Haha, don't worry the Python side is still quite active, and IPython is still evolving. JupyterLab is (so far) only a new UI. It still connects to all the kernels via the same protocol in the back, and we were not willing to change both at the same time. But thanks for caring and expressing concerns.
The fact that the GUI is written in JS is my point. The reports of Python's death... you heard it here first.
I'm not sure if this backs up your point or not. But I was blessed to build, using JupyterLab packages a quick and easy GUI creation tool for python packages. It lets you create the GUI itself in Markdown.

https://github.com/SimonBiggs/scriptedforms

The majority of that was built with typescript.

But, the reason it is so useful is because it can run Python.

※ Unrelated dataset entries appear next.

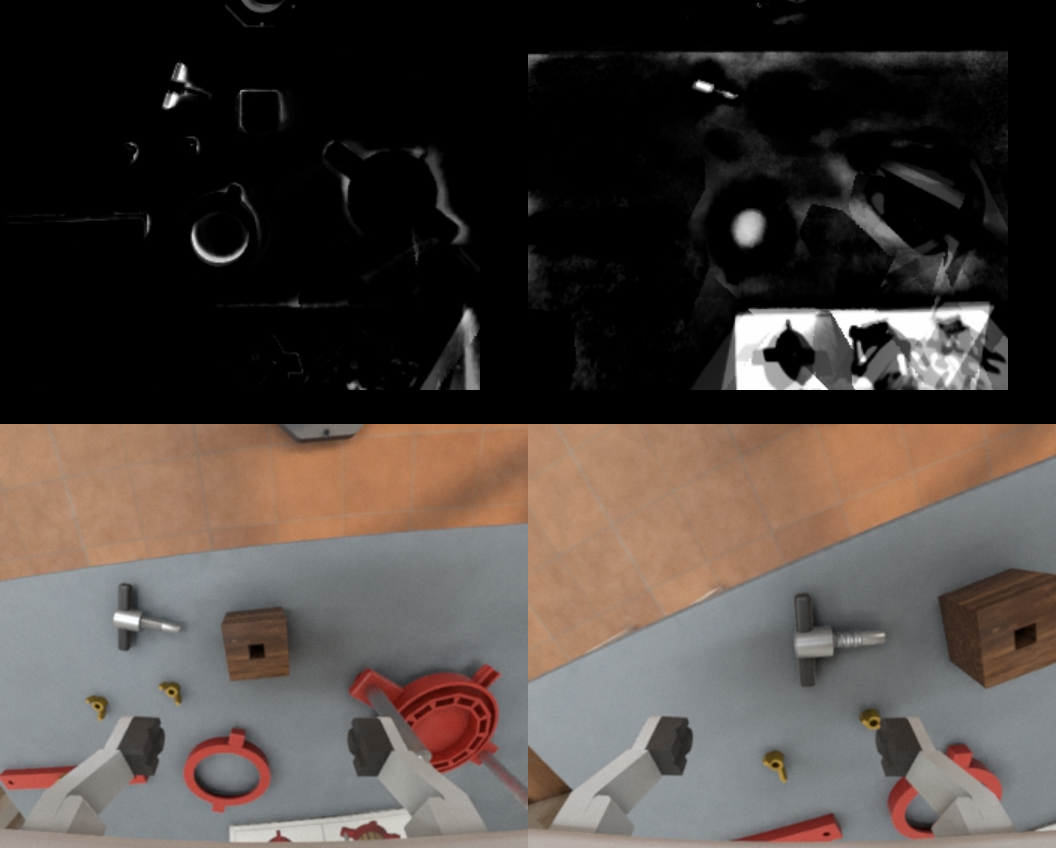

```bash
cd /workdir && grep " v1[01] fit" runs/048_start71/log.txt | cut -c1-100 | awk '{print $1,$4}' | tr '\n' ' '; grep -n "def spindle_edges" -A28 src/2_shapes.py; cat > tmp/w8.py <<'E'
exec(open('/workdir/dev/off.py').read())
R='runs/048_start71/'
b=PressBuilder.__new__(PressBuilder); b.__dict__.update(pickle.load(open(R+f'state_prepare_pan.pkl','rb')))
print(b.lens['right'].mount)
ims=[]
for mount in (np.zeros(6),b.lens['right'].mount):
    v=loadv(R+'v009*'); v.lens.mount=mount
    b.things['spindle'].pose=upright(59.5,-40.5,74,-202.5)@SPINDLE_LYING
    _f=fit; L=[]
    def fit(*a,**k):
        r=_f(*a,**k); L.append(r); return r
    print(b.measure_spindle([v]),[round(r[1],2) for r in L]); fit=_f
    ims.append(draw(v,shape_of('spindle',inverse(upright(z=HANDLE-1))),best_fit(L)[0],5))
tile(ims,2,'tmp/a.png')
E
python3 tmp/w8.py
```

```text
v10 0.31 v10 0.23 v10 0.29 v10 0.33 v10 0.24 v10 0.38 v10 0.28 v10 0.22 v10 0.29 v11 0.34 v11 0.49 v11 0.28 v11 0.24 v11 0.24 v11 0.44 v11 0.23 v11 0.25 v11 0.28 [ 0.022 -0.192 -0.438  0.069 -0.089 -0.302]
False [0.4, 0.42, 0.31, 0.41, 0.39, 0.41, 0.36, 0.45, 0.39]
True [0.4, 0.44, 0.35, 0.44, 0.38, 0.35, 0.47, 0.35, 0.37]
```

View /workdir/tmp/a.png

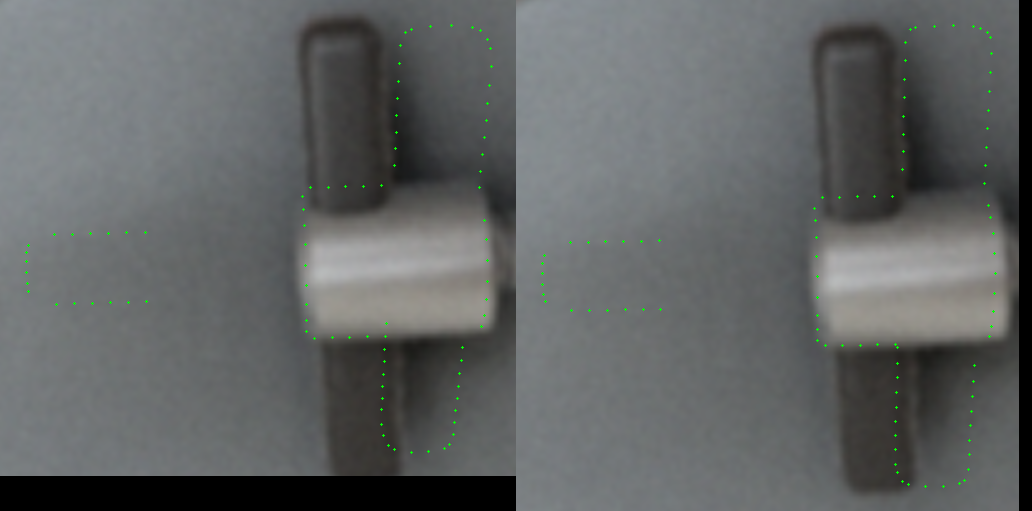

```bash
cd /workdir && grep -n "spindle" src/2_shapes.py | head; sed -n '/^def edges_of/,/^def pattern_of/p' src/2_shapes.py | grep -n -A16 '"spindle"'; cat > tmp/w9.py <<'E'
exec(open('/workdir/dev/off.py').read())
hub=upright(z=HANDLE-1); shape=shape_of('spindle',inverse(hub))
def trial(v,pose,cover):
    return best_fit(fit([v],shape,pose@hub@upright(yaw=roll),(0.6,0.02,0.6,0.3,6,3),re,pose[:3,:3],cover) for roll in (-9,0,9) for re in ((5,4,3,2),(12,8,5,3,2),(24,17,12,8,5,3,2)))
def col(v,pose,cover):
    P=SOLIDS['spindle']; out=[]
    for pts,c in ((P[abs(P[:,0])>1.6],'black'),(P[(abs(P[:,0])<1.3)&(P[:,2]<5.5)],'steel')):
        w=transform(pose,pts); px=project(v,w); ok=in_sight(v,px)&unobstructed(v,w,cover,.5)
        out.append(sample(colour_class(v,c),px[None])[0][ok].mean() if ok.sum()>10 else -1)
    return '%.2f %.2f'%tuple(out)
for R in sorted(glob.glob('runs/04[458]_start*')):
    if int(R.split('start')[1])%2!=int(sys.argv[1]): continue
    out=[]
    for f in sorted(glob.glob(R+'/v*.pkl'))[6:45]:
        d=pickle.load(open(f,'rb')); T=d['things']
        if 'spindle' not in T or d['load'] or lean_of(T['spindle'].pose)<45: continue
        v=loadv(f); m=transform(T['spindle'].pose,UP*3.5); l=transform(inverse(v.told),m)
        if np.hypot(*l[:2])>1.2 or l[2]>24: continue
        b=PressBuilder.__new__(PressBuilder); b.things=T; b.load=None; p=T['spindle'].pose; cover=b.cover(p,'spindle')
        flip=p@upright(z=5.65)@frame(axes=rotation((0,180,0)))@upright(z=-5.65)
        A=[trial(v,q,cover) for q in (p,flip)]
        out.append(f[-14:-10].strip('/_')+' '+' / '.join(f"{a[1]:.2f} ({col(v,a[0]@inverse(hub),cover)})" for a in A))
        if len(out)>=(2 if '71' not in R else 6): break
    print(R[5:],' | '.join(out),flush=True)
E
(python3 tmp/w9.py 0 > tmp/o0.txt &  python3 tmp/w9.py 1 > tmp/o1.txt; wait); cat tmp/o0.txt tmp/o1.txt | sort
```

I like Medium, but I always struggle to find a link to the company's site. Is this hidden somewhere? I had to google it to find it, not that it was hard, but I thought it would somewhere on their Medium blog.
Oh ! Thanks, we'll try to fix that ! BTW we're not a company, but sponsored by a non profit, academics and volunteers mostly.
As someone new to not just Jupyter (and for someone coming from the Microsoft c# world, mind = blown, many kudos)....do you (or anyone else reading) happen to know off the top of your head a particularly well done, information dense (not dumbed down, showing what you can do, but skipping a hand holding explanation, one can go get that elsewhere) notebook that demonstrates a broad range of Pandas & Jupyter capabilities?